BRIEF DESCRIPTION OF THE FIGURES
[0022] The above and other objects and features of the inventive
concept will become apparent by describing in detail exemplary
embodiments thereof with reference to the accompanying
drawings.
[0023] FIG. 1 is a diagram illustrating a configuration of a radar
according to an embodiment of the inventive concept.
[0024] FIG. 2 is a diagram illustrating a configuration of a
transmitter according to an embodiment of the inventive
concept.
[0025] FIG. 3 is a diagram illustrating a phase shifter according
to an embodiment of the inventive concept.
[0026] FIG. 4 is a diagram illustrating a circuit of an oscillator
according to an embodiment of the inventive concept.
[0027] FIG. 5 is a diagram illustrating a configuration of a
receiver according to an embodiment of the inventive concept.
[0028] FIG. 6 is a diagram illustrating a configuration of a
controller according to an embodiment of the inventive concept.
[0029] FIG. 7 is a diagram illustrating a waveform of an output
signal according to a pulse mode of the inventive concept.
[0030] FIG. 8 is a diagram illustrating a frequency domain of a
received signal of the inventive concept.
[0031] FIG. 9 is a diagram illustrating a capacitor circuit
included in a phase shifter according to an embodiment of the
inventive concept.
[0032] FIG. 10 is a flowchart illustrating a process of controlling
a radar in a pulse mode by a controller according to an embodiment
of the inventive concept.
[0033] FIG. 11 is a flowchart illustrating a process of controlling
a radar in a continuous frequency mode (CW mode) by a controller
according to an embodiment of the inventive concept.
DETAILED DESCRIPTION
[0034] Throughout the specification, the same reference numerals
refer to the same components. This specification does not describe
all elements of the embodiments, and overlaps between general
contents or embodiments in the technical field to which the
inventive concept pertains are omitted. The term "unit, module,
member, or block" used in the specification may be implemented by
software or hardware, and according to embodiments, it is also
possible that a plurality of "unit, module, member, or block" may
be implemented as one component, or that one "part, module, member,
or block" includes a plurality of components.

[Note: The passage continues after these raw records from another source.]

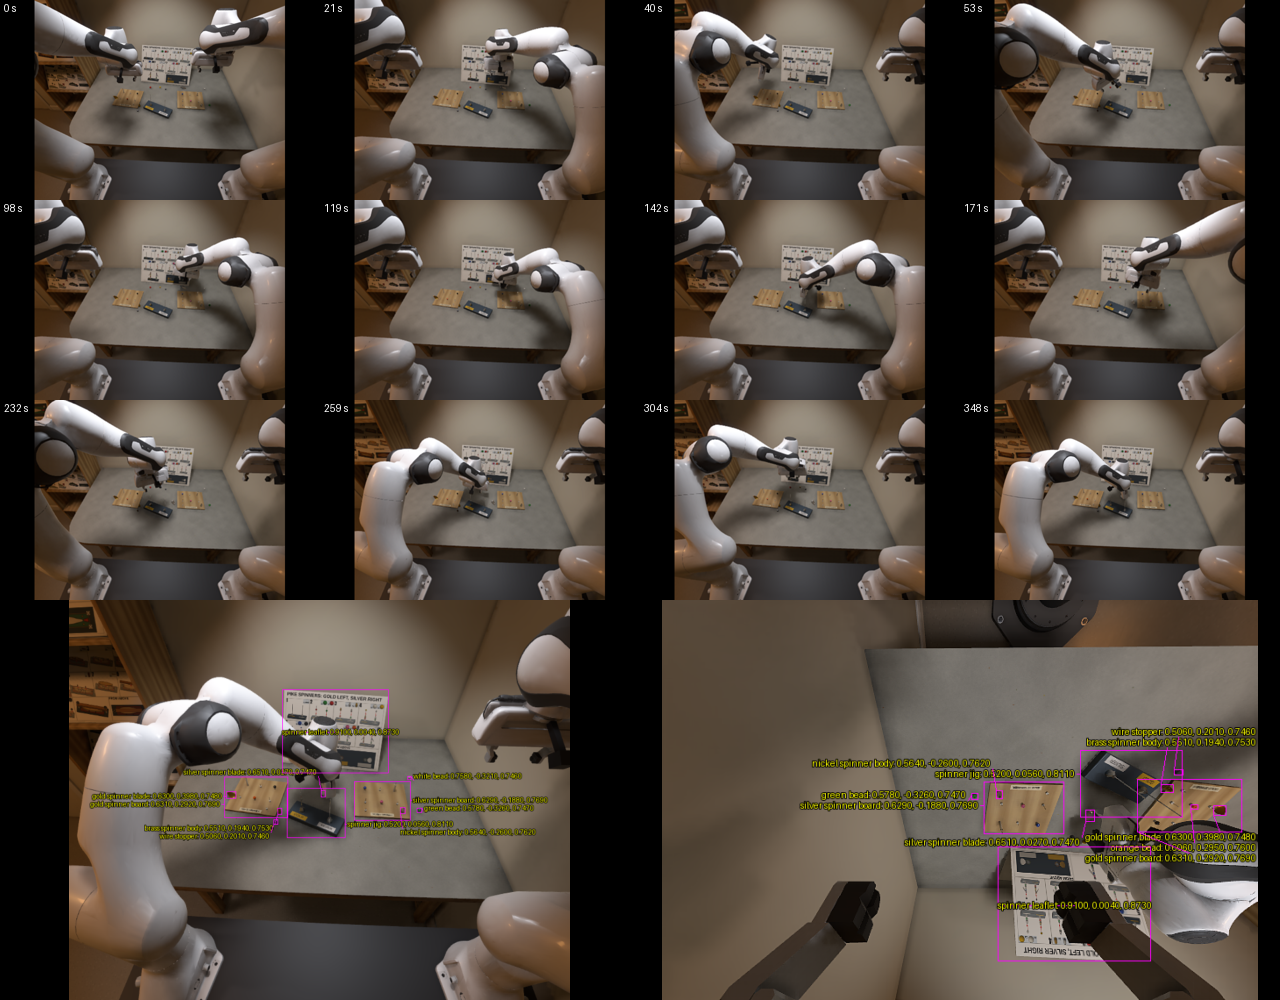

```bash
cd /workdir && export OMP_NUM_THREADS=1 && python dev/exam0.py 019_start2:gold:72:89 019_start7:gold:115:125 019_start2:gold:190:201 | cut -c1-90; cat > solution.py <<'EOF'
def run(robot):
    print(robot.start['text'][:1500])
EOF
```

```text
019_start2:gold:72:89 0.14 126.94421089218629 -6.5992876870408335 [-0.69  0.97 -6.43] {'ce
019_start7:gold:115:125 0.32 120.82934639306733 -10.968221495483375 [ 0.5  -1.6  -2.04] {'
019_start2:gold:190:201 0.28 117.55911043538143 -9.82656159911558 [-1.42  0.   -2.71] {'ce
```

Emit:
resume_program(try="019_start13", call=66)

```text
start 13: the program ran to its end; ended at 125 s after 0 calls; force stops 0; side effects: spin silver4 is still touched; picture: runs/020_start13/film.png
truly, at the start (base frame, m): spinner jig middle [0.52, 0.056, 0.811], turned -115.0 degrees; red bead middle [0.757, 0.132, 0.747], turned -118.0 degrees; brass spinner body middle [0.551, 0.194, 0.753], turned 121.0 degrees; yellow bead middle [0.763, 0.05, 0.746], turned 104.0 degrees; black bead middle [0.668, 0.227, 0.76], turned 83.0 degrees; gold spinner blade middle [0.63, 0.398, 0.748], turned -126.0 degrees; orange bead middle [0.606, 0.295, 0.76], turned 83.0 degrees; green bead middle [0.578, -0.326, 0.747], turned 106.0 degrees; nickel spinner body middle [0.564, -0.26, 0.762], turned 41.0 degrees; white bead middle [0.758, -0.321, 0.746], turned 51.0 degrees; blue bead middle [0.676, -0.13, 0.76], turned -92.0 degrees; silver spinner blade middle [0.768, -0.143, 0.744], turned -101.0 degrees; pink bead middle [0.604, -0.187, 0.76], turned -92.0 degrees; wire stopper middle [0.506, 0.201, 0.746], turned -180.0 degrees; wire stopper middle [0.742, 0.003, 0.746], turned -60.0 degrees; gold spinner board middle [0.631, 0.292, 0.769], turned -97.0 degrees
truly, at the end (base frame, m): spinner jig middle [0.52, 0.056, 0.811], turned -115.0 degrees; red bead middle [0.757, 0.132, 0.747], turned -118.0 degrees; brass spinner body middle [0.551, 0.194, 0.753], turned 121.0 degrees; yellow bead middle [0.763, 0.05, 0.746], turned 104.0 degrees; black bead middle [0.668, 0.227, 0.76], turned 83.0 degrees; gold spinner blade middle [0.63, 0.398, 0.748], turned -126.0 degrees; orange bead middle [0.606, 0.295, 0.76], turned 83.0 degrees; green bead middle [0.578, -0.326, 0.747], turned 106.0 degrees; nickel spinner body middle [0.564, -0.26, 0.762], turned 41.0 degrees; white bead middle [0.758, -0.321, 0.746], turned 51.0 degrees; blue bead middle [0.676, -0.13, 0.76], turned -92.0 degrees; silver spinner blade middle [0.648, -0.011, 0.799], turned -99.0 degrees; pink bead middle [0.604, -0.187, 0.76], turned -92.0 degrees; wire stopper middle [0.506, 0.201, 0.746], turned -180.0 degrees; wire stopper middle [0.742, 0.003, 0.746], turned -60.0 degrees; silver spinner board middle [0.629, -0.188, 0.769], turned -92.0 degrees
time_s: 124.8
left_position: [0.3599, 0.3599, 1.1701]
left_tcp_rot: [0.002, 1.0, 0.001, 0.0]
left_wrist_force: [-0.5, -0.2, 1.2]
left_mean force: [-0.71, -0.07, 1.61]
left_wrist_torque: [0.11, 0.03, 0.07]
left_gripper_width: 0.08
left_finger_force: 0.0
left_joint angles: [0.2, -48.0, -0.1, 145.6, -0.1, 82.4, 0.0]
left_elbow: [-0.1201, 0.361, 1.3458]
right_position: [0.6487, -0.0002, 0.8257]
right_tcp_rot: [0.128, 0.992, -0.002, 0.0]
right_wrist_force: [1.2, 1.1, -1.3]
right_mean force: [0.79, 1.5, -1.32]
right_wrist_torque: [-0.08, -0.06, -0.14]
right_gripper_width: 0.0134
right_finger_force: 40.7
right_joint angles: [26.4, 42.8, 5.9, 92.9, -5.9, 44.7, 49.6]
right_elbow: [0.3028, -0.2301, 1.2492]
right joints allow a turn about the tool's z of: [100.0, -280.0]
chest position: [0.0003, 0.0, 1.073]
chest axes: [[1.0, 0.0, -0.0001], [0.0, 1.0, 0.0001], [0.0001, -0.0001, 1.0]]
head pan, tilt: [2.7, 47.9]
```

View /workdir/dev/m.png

[0035] Throughout the specification, when a part is "connected" to
another part, this includes a case of being directly connected as
well as being connected indirectly, and indirect connection
includes connecting through a wireless communication network.
[0036] Also, when a part is said to "comprise" a certain component,
this means that other components may be further included instead of
excluding other components unless specifically stated
otherwise.
[0037] Throughout the specification, when one member is positioned
"on" another member, this includes not only the case where one
member abuts another member, but also another member presents
between the two members.
[0038] Terms such as first and second are used to distinguish one
component from other components, and the component is not limited
by the above-described terms.
[0039] A singular expression includes a plural expression unless
the context clearly has an exception.
[0040] In each of steps, an identification code is used for
convenience of description, and the identification code does not
describe the order of each of the steps, and each of the steps may
be performed differently from the specified order, unless a
specific order is explicitly stated in the context.
[0041] Hereinafter, the principle and embodiments of the inventive
concept will be described with reference to accompanying
drawings.
[0042] FIG. 1 illustrates a configuration of a radar 100 according
to an embodiment of the inventive concept, FIG. 2 illustrates a
configuration of a transmitter 130 according to an embodiment of
the inventive concept, and FIG. 3 illustrates a phase shifter
according to an embodiment of the inventive concept.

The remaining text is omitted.